Hundreds of thousands of people streamed into the nation’s capital Saturday to attend a massive march in support of women’s rights and civil rights, the largest of dozens of marches in the United States and around the world that signaled the rocky road ahead for President Donald Trump a day after his inauguration.
Washington’s public transportation system nearly ground to a halt as heavy crowds massed toward the Women’s March on Washington on the National Mall, easily dwarfing the numbers that had gathered for Trump’s swearing-in on Friday.
Tens of thousands joined marches and rallies in Boston, New York, Chicago, St. Louis, Denver and dozens of other U.S. cities, and women’s rallies also unfolded in global capitals like London, Paris, Sydney, Ottawa and Nairobi. Estimates of the worldwide turnout topped 2.5 million people.
“I was just talking to people from our many sister marches, including the one in Berlin, and they asked me to send a special message: ‘We in Berlin know that walls don’t work,’ ” said the event’s honorary co-chair, Gloria Steinem, a feminist icon.

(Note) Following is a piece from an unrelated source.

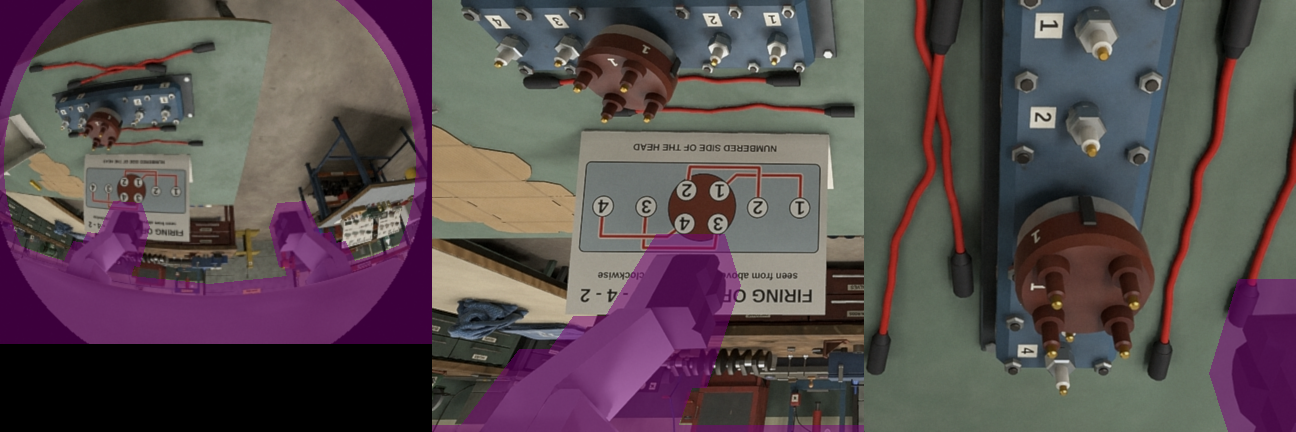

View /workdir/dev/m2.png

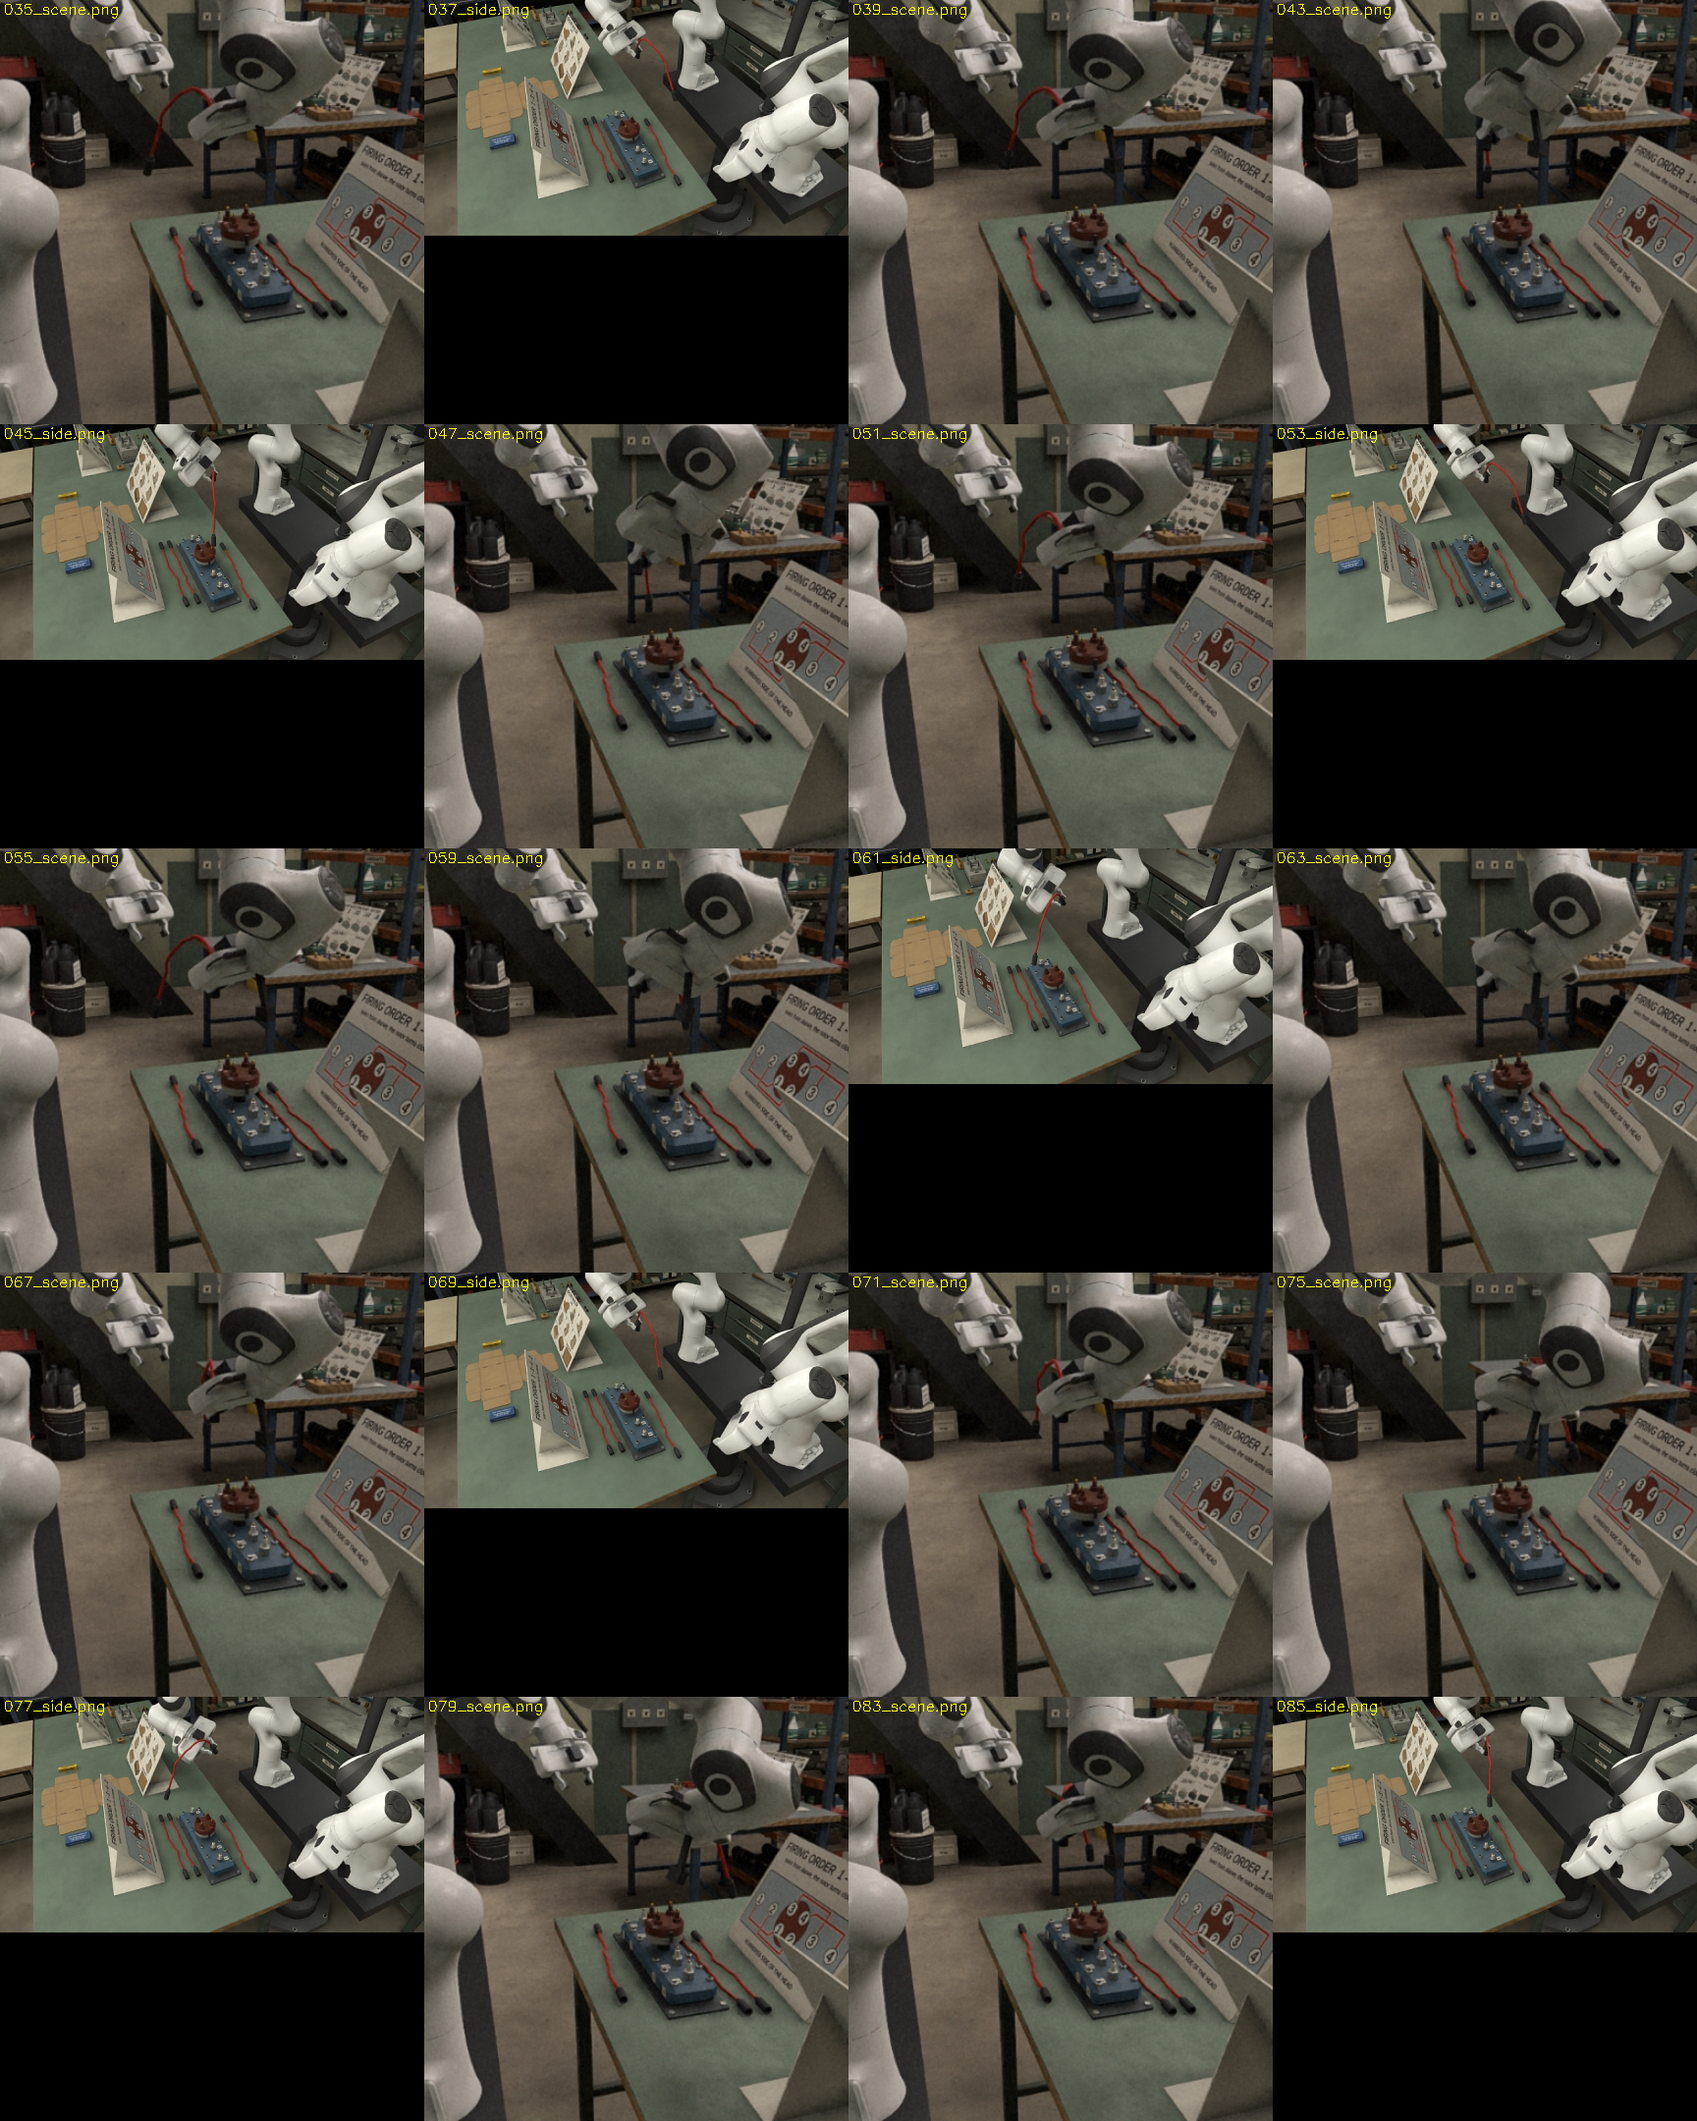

Before her were a sea of people, many wearing pink knit caps, the symbol of the march. Thousands waved signs and placards, some bearing angry messages, others in a more humorous vein. “Where do I even start?” said one sign.

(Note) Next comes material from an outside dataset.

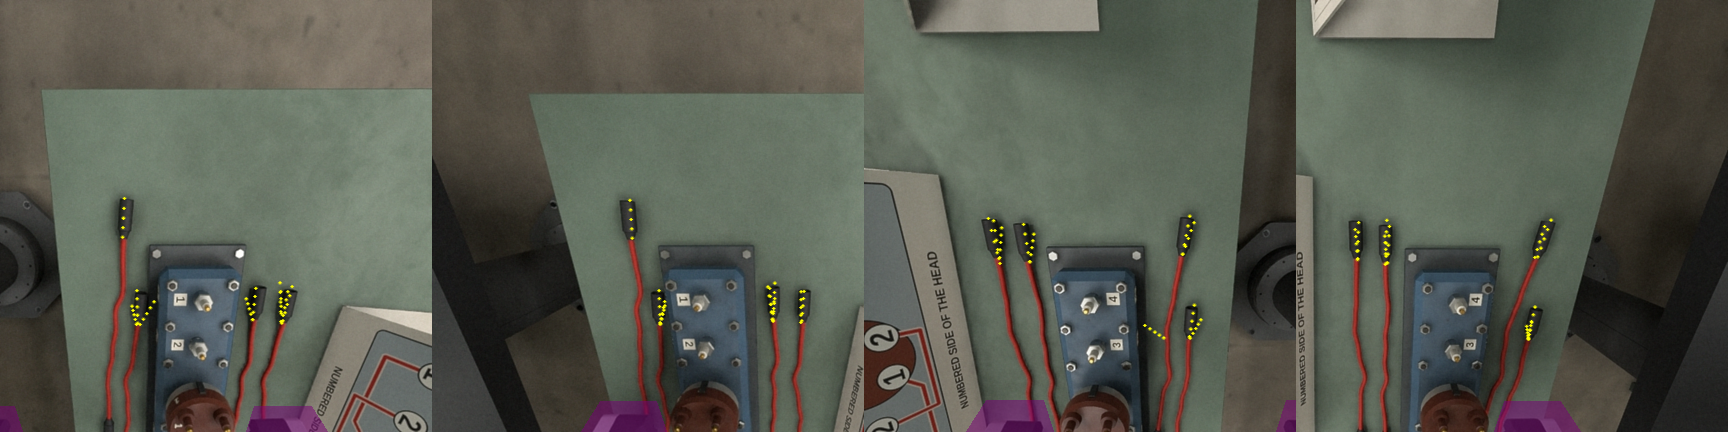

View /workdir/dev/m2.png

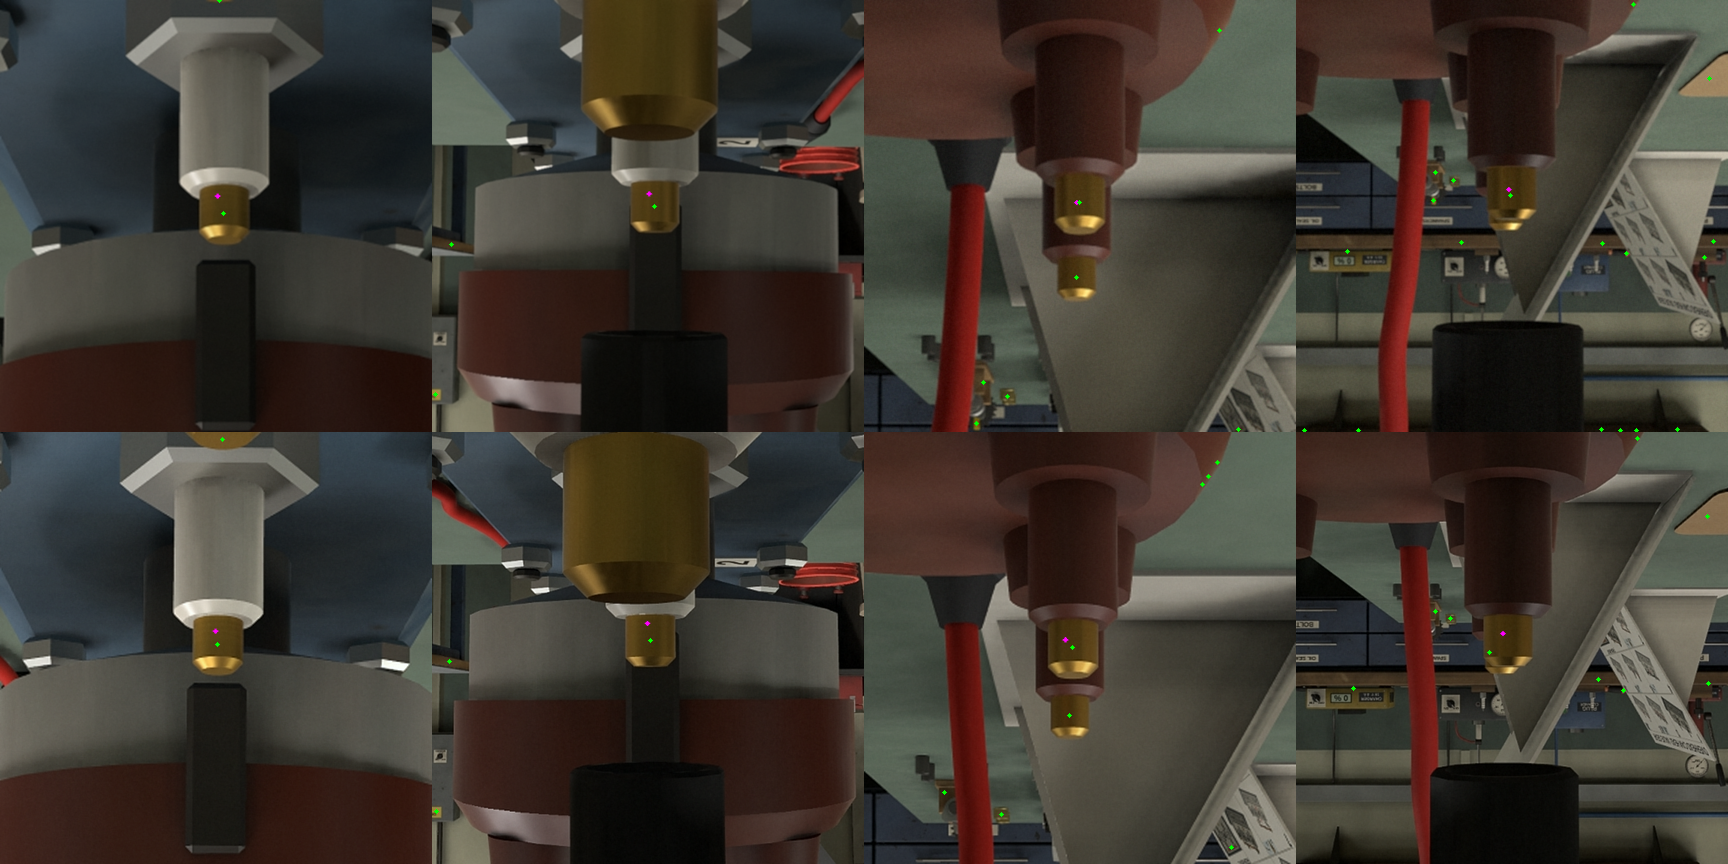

“It’s an extraordinary day,” said Sen. Kamala Harris, a newly installed Democrat from California. “We are at an inflection point in the history of our country.”
The marches underscored the deep divisions that cleave the country, and brought to the fore groups that repudiate Trump, both domestically and globally, and his vision of the country, which some see as exclusionary. If nothing else, the marches signaled a combative mood among those opposed to Trump. Protest issues ranged far beyond women’s rights to include Trump’s relations with Russia, government surveillance, concern about billionaire leaders and migrant rights.
So many people massed on the National Mall, crowding a planned march route to an area near the White House, that the march was simply replaced with a stationary rally.
One of the first speakers, actress and activist America Ferrera, echoed some of the anger that many of the protesters said they felt at the dawn of the Trump presidency.
“The president is not America. His Cabinet is not America. Congress is not America. We are America, and we are here to stay,” Ferrera said.
Trump attended an interfaith prayer service Saturday at Washington National Cathedral that drew a number of dignitaries from his newly installed administration. That took him far from the National Mall as it filled with protesters.
Neither Trump nor Vice President Mike Pence spoke at the service, an inaugural tradition dating to the nation’s first president, and none of the dozen faith leaders who led the gathering mentioned the thousands of protesters marching across the city.
Along the protest route, protesters hung from scaffolding, climbed up lampposts for better views, and took selfies in front of landmarks. Whoops and chants rose sporadically from the crowds.
“It’s frigging amazing,” marveled Sarah Lankford, 17, of Chandler, Arizona, caught in a sea of marchers approaching the National Mall. “I’m in my element!”
Lankford was in town with a school group for the inaugural weekend and said she was delighted that the crowd appeared larger than that for the inauguration.
“The police told me it was already bigger than yesterday, three hours ago,” she said.
“This is history in the making and I just love it,” she said. “It’s not divisive like the election, it’s beautiful.”
Crowds were so large at some regional Metro subway system stations that authorities stopped charging riders and opened turnstiles as a public safety measure. Remote parking lots in Washington’s Virginia and Maryland suburbs filled to capacity early in the day.
Crowds were reported at rail stations as far away as Baltimore, and Maryland’s commuter train system, MARC, announced via Twitter that it had added five times its usual capacity to accommodate what it called “unprecedented crowds.”
The DC Metro system announced that as of 11 a.m., 275,000 had ridden the subway, 82,000 more riders than at the same hour on the day of Trump’s inauguration. Twitter users shared photos and video of one Metro station in Rockville, Maryland, where a large crowd waited to enter the packed station and board the train to downtown D.C.
The largest march this century in Washington occurred on April 25, 2004, with the March for Women’s Rights, which is believed to have drawn at least 800,000 people.